Sunday, February 21, 2010

Cacti, cats and canoodling

The neighborhood, or barrio, that I'm living in is named Palermo.  In addition to its considerable size, Palermo is also well known for its green areas— indeed, there's even a grouping of parks known as the Bosques de Palermo (Palermo Woods).  Although I've walked, run and occasionally gotten lost around many of these parks, I've only scratched the surface in exploring them.  This blurb will probably be the first in a long series of Palermo Park posts.

The Carlos Thays Botanical Garden can be described in three words: cacti, cats and canoodling.  Several greenhouses around the park house exotic plants, but the colony of cacti I encountered was truly unexpected.  In a city where the humidity is above 80 percent most days, it seems either crazy or cruel to grow these desert-loving prickly plants.

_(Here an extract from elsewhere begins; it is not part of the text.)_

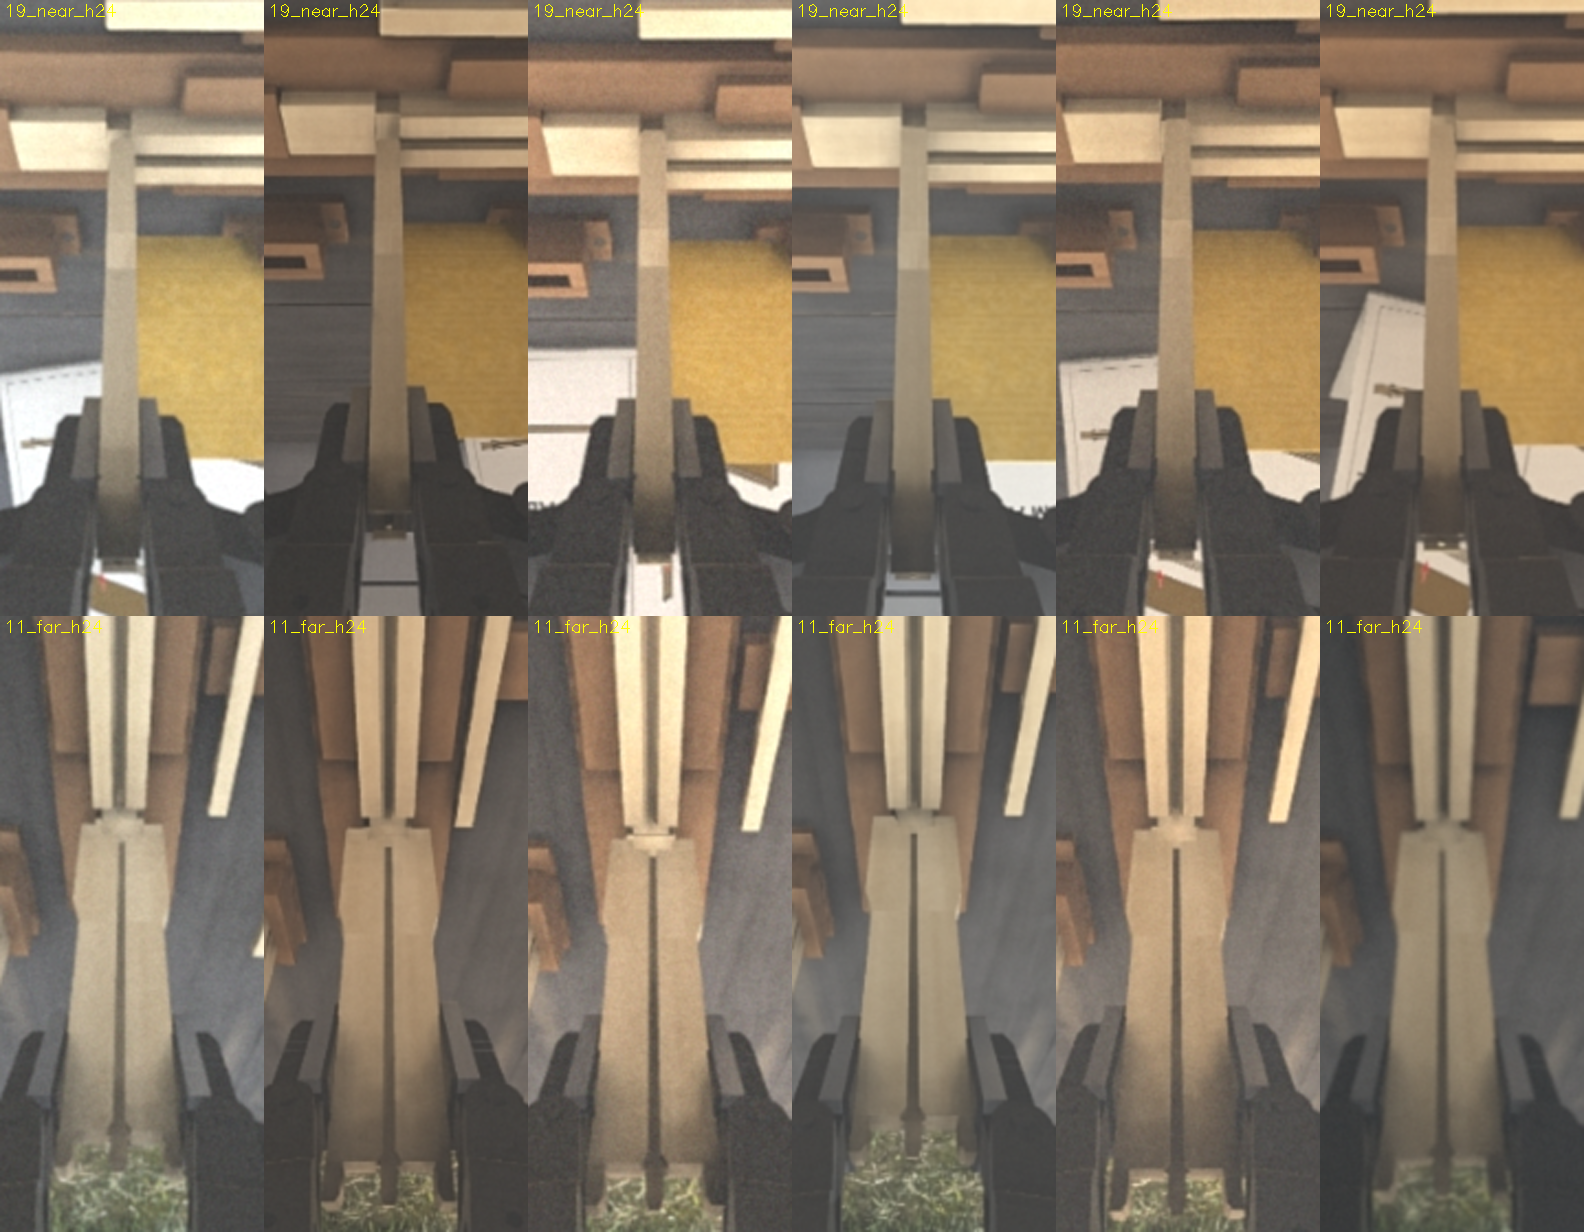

Earnest Hemingway would have been friends with Carlos Thays, a landscape architect from the 19th century.  Both men had a deep affinity for felines whose descendants still prowl their properties.  And while some of the resident cats at Hemingway's home in Key West boast six-digit paws, the kitties in the botanical garden have street cred: they have managed to stay alive and clean in a city that is obsessed with dogs and has no qualms about hitting human pedestrians let alone feline ones.

Of course, I am in Latin America so a high level of PDA is nothing surprising, but at least half of the visitors at this park were canoodling couples.  Maybe it's the peaceful atmosphere or maybe it's the nude statues of Greek gods throughout the garden.  Whatever the reason, Carlos Thays Botanical Garden is a popular date spot.


I just hope they don't roll onto a cactus...

1 comment:

  1. Ouch! That would be painful!
    Oh when we are back in Cary again, we need to go walking on that trail out on Highway 55. That was good trail. I wasn't able to enjoy it completely last time (summer 2008) cuz I had to pee real bad.